Все авторыАнализы стихотворений

Дмитрий Быков

Басня

 

Да, подлый муравей, пойду и попляшу

И больше ни о чём тебя не попрошу.

На стёклах ледяных играет мерзкий глянец.

Зима сковала пруд, а вот и снег пошёл.

Смотри, как я пляшу, последний стрекозел,

Смотри, уродина, на мой прощальный танец.

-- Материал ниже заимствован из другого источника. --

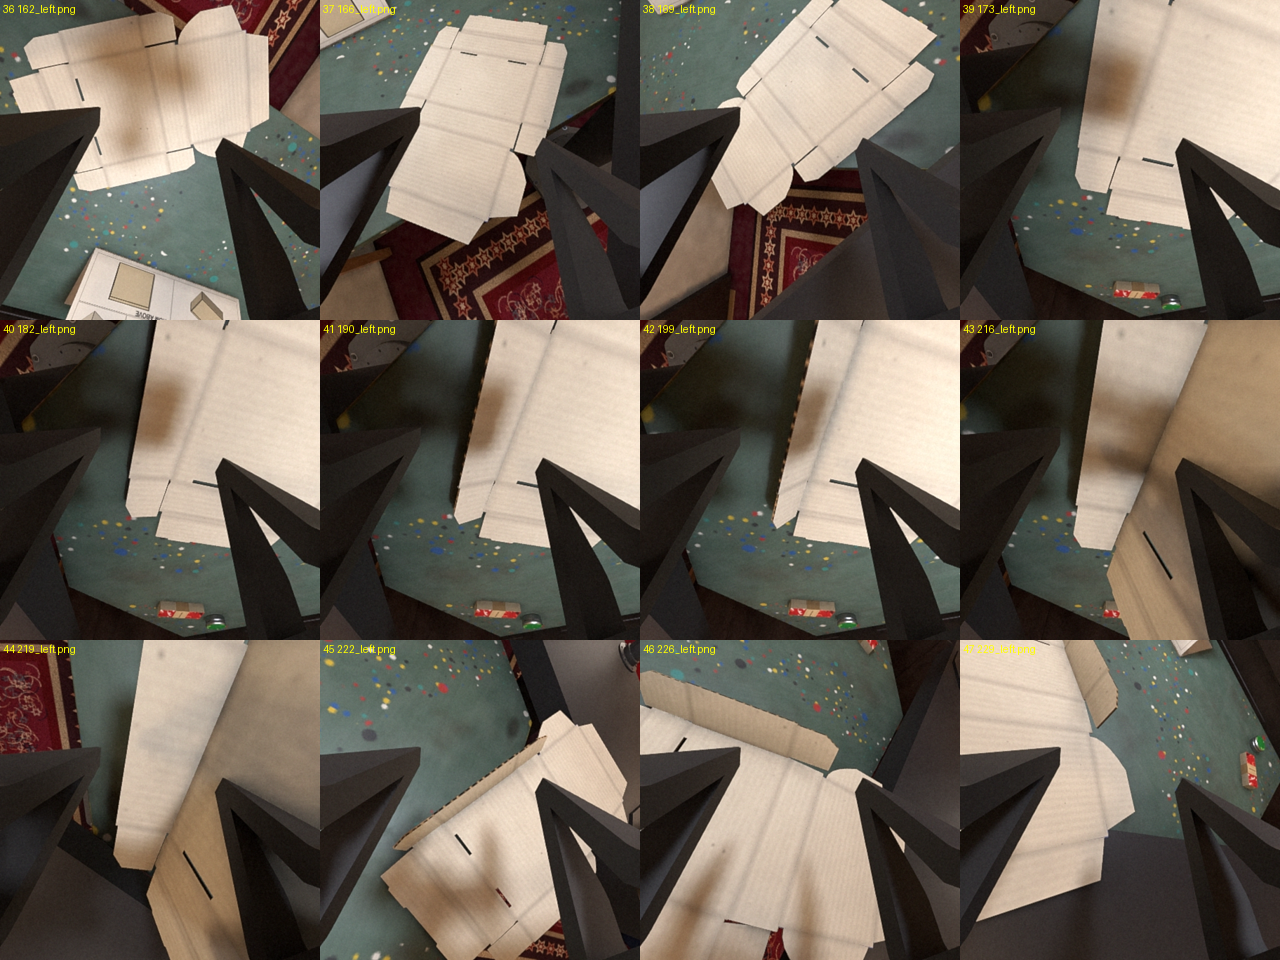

Ах, были времена! Под каждым мне листком

Был столик, вазочки, и чайник со свистком,

И радужный огонь росистого напитка...

Мне только то и впрок в обители мирской,

Что добывается не потом и тоской,

А так, из милости, задаром, от избытка.

Замёрзли все цветы, ветра сошли с ума,

Все, у кого был дом, попрятались в дома,

Повсюду муравьи соломинки таскают...

А мы, не годные к работе и борьбе,

Умеем лишь просить: «Пусти меня к себе!» –

И гордо подыхать, когда нас не пускают.

Когда-нибудь в раю, где пляшет в тишине

Весёлый рой теней, – ты подползёшь ко мне,

Худой, мозолистый, угрюмый, большеротый, –

И, с завистью следя воздушный мой прыжок,

Попросишь: «СТРЕКОЗА, ПУСТИ МЕНЯ В КРУЖОК!»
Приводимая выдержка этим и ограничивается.